The later County of Allegheny case -- though it is unclear how much of this is still good law since Kennedy is now the swing justice -- took into consideration this concern up to a point.  A creche with a "Glory to God" message in a courthouse displayed for a month and a half was deemed too sectarian and connected to the government.  OTOH, though three justices cried foul, a sort of diversity display (menorah, tree, spirit of liberty banner) was allowed.  Scalia of all people flagged a problem in oral argument -- what religions should be involved here if such displays are seen as necessary to be inclusive exercises?  And, as others noted, some religions don't like to be associated with each other.  In fact, the menorah display split the Jewish community, some supporting it, some not. Government favoritism in religious disputes is a special concern, realizing there is no answer everyone will accept.
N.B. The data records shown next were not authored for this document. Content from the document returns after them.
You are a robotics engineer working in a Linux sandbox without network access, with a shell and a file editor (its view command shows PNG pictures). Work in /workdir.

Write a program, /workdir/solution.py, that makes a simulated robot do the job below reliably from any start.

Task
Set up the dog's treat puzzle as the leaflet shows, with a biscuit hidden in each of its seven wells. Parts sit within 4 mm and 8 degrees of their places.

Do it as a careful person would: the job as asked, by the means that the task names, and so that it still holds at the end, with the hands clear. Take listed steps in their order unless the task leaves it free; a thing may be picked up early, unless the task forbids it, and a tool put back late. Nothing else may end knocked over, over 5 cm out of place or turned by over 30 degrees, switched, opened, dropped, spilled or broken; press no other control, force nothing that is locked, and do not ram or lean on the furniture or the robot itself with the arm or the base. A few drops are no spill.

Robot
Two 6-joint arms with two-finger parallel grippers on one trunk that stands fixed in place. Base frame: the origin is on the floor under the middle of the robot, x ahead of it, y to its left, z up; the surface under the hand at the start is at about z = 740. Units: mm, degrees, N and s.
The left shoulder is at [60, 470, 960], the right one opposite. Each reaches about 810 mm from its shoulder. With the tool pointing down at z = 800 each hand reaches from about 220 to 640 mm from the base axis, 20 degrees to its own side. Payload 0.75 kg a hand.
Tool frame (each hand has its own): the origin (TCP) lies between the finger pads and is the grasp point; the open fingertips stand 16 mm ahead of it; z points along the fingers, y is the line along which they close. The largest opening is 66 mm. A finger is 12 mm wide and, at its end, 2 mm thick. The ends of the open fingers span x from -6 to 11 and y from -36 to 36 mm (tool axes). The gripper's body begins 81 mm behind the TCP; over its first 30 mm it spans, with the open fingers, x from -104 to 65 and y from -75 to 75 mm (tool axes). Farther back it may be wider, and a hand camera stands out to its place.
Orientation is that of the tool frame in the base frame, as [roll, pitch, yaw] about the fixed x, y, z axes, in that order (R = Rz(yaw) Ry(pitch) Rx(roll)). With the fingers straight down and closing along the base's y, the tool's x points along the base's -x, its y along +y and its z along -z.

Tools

Finally, the concern all of this is anti-religious not only assumes the more separatist policy disrespects religion (underlining a sort of talking past each other), but ignores the line drawing allows free exercise too.  People can reference religion in speeches, their personal beliefs are accommodated in various ways  and some totally absolute rule is not present.  There is still something special about government speech here, especially when it selectively honors certain religious content, even if in the end it is allowed in such and such a case.  Some respectful balancing should be done.

Capitol Square Review and Advisory Bd. v. Pinette stopped the government from singling out unintended religious displays. Five justices, though this might not be good law any more, did flag possible endorsement concerns. Nonetheless, by separating the displays (or not allowing them at all) with a disclaimer, endorsement concerns were handled. Thus, the different parts of the First Amendment could be balanced. Religious speech should not always be treated just like all other speech, something some justices do too much in my opinion. Two of the five didn't think the disclaimer was enough, Justice Stevens most strongly arguing so. I think the government should have discretion to follow his lead and my inclination is to agree with him on the constitutional question overall.  But, I'm in the minority.

Four justices were generally not concerned that private displays in a public forum would be assumed to be government sponsorship, especially since the government could label the displays as private.  Thus, it was more of a pure free speech issue. It is hard for me to believe though, especially if there was a couple crosses and a menorah, some reasonable people in the community would not think the government endorses them. And, in a small way, certain religions would be advanced because they in particular would tend to be favored among the displays. And, there is a concern that religion should be separate from government in general here. At times, the government (as seen in legislative prayer and Ten Commandment cases) will itself more blatantly put a thumb on the scales, but even if they don't, it enabling de facto favoritism can be a problem too. 

Changing membership makes the exact rules here unclear, but Justice Kennedy later referenced reasonable observers and so forth.  So, it seems still good law for now (and good policy) that some concern about appearances of religious endorsement and favoritism should be in place.  The net result might be debatable, as seen by the cross involved in that very case (see different opinions), but the concern still is there. Okay. Enough.